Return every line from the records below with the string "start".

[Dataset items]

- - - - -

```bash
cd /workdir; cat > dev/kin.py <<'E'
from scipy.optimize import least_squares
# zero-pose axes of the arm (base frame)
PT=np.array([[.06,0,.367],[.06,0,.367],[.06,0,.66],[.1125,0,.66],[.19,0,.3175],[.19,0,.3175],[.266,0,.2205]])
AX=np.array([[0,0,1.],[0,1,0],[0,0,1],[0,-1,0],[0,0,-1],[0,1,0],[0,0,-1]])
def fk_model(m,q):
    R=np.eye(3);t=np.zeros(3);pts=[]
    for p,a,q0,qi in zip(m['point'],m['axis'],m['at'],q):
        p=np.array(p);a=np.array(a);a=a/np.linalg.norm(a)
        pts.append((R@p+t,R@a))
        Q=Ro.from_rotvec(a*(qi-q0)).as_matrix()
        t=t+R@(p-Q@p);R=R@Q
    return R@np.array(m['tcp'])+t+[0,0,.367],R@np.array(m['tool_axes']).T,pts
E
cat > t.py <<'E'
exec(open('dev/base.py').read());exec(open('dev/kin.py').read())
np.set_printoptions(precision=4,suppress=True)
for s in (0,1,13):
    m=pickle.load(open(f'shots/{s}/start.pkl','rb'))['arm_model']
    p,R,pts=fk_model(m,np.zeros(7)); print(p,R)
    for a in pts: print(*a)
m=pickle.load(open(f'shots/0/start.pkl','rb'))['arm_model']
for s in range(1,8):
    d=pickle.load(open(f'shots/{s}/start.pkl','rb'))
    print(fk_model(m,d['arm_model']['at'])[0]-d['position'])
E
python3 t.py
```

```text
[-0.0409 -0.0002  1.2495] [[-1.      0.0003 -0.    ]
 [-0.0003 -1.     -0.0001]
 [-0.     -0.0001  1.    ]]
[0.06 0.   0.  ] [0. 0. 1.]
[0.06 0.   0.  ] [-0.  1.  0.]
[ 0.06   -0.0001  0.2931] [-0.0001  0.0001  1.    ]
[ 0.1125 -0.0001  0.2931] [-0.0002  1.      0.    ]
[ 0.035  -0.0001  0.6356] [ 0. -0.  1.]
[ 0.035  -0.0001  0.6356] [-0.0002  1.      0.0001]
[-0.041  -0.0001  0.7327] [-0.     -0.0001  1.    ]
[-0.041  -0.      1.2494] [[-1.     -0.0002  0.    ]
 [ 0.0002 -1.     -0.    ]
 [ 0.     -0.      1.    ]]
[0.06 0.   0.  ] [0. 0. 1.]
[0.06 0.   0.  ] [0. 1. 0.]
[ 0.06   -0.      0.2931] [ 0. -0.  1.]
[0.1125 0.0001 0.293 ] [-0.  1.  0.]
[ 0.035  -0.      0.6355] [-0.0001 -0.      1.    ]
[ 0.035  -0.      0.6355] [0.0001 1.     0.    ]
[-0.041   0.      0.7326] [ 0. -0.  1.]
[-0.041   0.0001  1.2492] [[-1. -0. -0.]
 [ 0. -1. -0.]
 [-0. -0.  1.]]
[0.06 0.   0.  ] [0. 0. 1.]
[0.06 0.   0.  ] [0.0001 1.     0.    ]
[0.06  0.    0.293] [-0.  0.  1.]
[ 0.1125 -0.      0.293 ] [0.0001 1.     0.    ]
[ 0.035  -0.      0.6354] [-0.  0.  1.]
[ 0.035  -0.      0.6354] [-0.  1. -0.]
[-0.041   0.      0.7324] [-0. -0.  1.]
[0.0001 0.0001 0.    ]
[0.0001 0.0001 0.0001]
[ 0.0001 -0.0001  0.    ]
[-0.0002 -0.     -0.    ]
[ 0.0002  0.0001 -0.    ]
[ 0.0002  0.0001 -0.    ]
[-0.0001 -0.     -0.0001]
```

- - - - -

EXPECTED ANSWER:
    m=pickle.load(open(f'shots/{s}/start.pkl','rb'))['arm_model']
m=pickle.load(open(f'shots/0/start.pkl','rb'))['arm_model']
    d=pickle.load(open(f'shots/{s}/start.pkl','rb'))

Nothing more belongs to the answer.